Une étude récemment publiée par Moskal et al. (2024) souligne le rôle crucial de la santé du sommeil dans la compréhension des motifs de consommation de substances. Pendant 14 jours, l’étude a examiné l’impact quotidien de la durée et de la qualité du sommeil de la nuit précédente sur les motifs de consommation d’alcool et de cannabis le jour suivant chez des individus en bonne santé. Les résultats ont révélé que, pour le cannabis, une durée de sommeil plus courte était associée à une augmentation des motifs d’amélioration – c’est-à-dire l’utilisation du cannabis pour améliorer l’humeur ou le plaisir. Inversement, une meilleure qualité de sommeil semblait réduire la probabilité d’utiliser le cannabis à ces fins. D’autre part, une meilleure qualité de sommeil était liée à des motifs d’amélioration et de gestion de la dépression plus importants pour l’alcool, peut-être pour renforcer l’humeur positive et atténuer les symptômes dépressifs. Les auteurs ont suggéré que ces variations pourraient être dues aux différences de contexte dans lesquels l’alcool et le cannabis sont consommés.
Chez les personnes souffrant de TUS, la consommation chronique de substances peut entraîner des troubles du sommeil sévères et persistants, qui peuvent persister même pendant les périodes d’abstinence et constituer un facteur important de rechute (Angarita et al., 2016; Arnedt et al., 2012). Et bien qu’il existe des similitudes dans les motifs d’amélioration et de gestion de la dépression pour l’usage de substances entre les populations saines et celles atteintes de TUS, ces dernières font face à des défis supplémentaires tels que la dépendance, les “cravings” à forte intensité et des symptômes de sevrage sévères.
Ces résultats soulignent l’influence importante du sommeil sur les troubles liés à l’usage de substances, suggérant qu’améliorer la santé du sommeil pourrait atténuer les motifs associés à une consommation problématique. L’étude met en évidence la nécessité d’intégrer des interventions axées sur le sommeil dans le traitement des TUS, car la prise en charge des troubles du sommeil pourrait directement réduire les conséquences délétères, et servir de mesure préventive contre l’escalade des comportements de consommation problématique de substances.
Les options de traitement actuelles pour l’insomnie et autres troubles du sommeil incluent la pharmacothérapie (telles que les benzodiazépines et les sédatifs antidépresseurs) (Lie et al., 2015), qui se sont avérées efficaces pour améliorer le sommeil à court terme, mais présentent des risques d’effets secondaires négatifs et des preuves limitées quant à leur efficacité à long terme. D’autres options incluent la psychothérapie, plus précisément la thérapie cognitivo-comportementale pour l’insomnie (TCC-I), actuellement considérée comme le traitement de référence. La TCC-I regroupe une gamme d’approches non pharmacologiques, comprenant des stratégies éducatives telles que la psychoéducation et l’hygiène du sommeil, des techniques comportementales telles que la relaxation, la restriction du sommeil, le contrôle des stimuli et l’intention paradoxale, ainsi que des stratégies cognitives visant à identifier et à remettre en question les pensées dysfonctionnelles et les inquiétudes excessives concernant le sommeil (Van Straten et al., 2017).

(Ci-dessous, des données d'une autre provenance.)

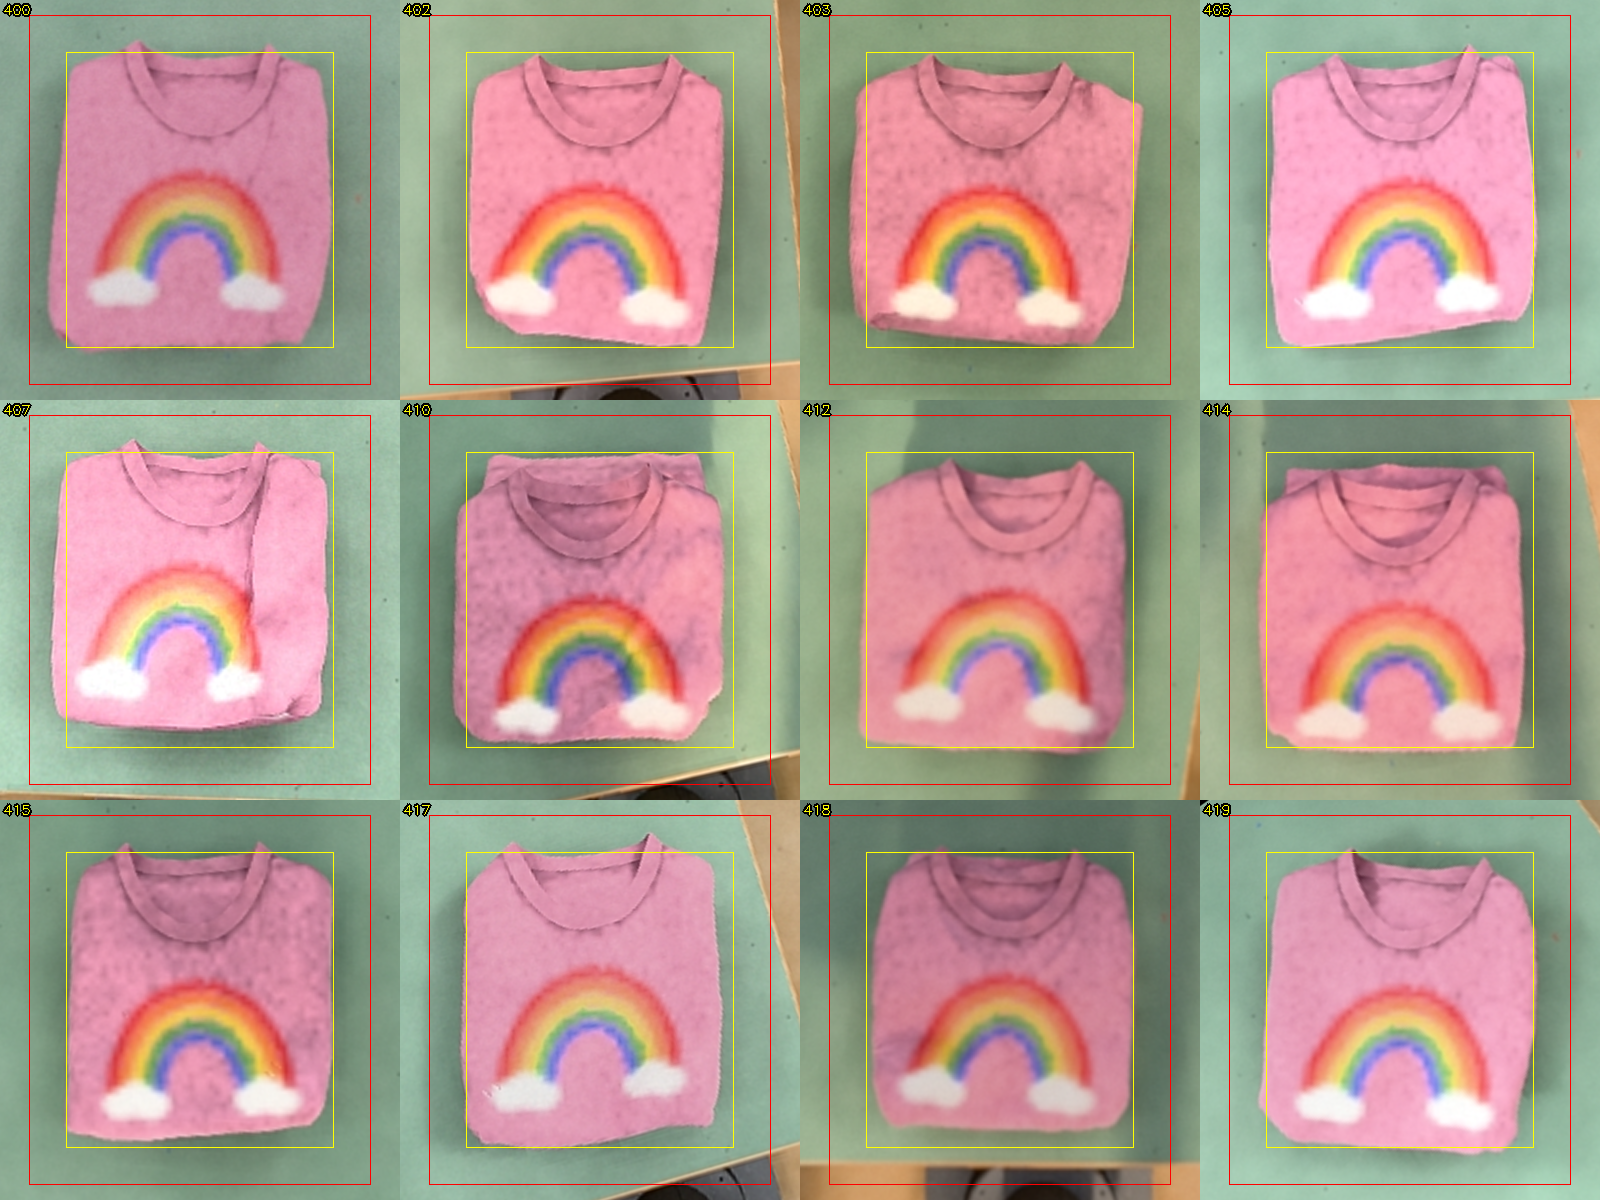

En conclusion, intégrer la santé du sommeil au cœur des stratégies de traitement des troubles liés à l’usage de substances constitue une approche essentielle pour rompre le cercle vicieux de l’addiction. En favorisant des habitudes de sommeil optimales, nous pouvons non seulement réduire les comportements à risque, mais également renforcer l’efficacité des interventions thérapeutiques, offrant ainsi aux jeunes adultes de meilleures perspectives de rétablissement durable.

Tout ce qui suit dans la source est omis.